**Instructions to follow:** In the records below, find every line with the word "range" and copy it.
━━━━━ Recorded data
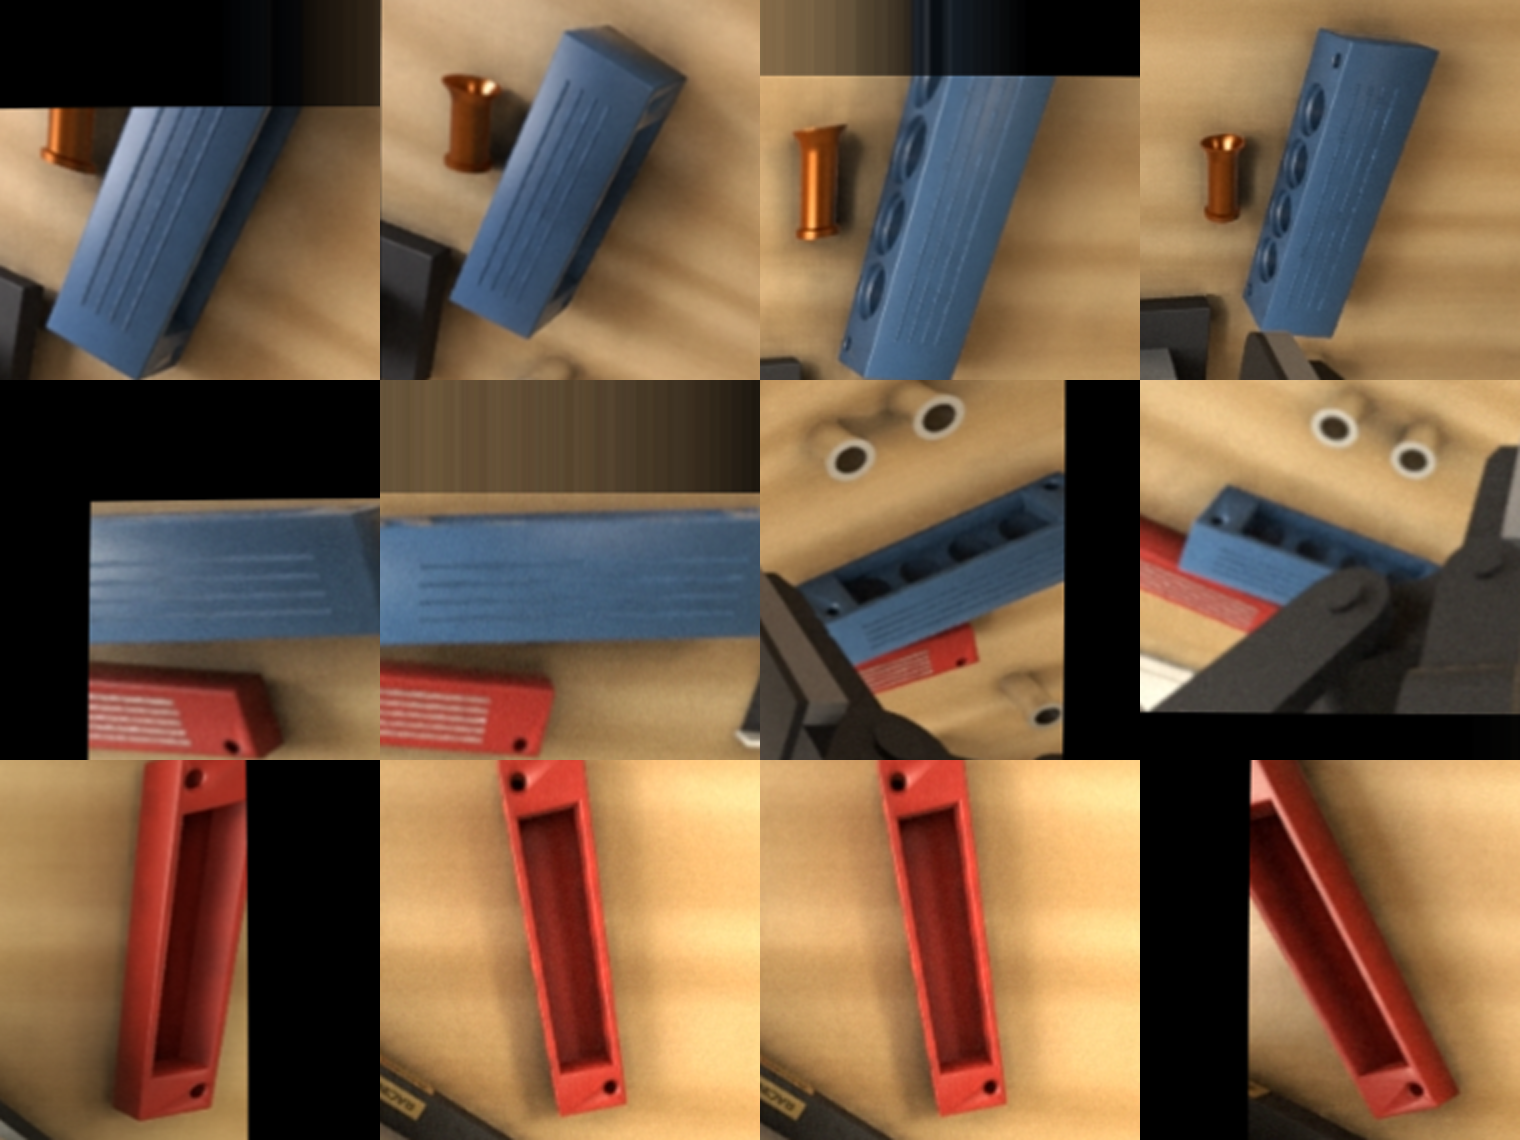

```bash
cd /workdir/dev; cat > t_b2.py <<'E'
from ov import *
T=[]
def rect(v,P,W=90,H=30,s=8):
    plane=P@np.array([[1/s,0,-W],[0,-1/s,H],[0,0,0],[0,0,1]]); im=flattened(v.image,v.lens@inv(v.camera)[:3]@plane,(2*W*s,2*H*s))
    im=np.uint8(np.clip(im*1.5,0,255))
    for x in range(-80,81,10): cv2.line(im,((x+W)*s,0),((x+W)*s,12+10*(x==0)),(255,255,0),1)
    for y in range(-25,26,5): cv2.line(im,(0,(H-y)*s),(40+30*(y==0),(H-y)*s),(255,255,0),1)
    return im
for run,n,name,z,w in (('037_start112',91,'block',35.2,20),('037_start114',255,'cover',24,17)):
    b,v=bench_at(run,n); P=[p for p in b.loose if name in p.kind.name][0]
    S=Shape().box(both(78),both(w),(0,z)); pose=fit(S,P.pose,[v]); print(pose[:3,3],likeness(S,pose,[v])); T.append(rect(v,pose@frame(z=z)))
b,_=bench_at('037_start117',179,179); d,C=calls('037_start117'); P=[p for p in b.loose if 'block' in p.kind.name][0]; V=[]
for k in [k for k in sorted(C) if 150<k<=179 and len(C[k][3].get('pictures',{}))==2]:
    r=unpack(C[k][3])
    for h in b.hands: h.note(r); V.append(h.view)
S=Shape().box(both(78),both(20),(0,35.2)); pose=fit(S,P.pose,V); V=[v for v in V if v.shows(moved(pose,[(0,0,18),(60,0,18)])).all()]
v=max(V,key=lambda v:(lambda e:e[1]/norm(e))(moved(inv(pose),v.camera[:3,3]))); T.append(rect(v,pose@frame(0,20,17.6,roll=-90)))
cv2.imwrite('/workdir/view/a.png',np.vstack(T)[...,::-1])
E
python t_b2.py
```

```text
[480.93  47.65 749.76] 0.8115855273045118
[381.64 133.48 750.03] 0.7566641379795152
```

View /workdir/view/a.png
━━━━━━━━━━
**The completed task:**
    for x in range(-80,81,10): cv2.line(im,((x+W)*s,0),((x+W)*s,12+10*(x==0)),(255,255,0),1)
    for y in range(-25,26,5): cv2.line(im,(0,(H-y)*s),(40+30*(y==0),(H-y)*s),(255,255,0),1)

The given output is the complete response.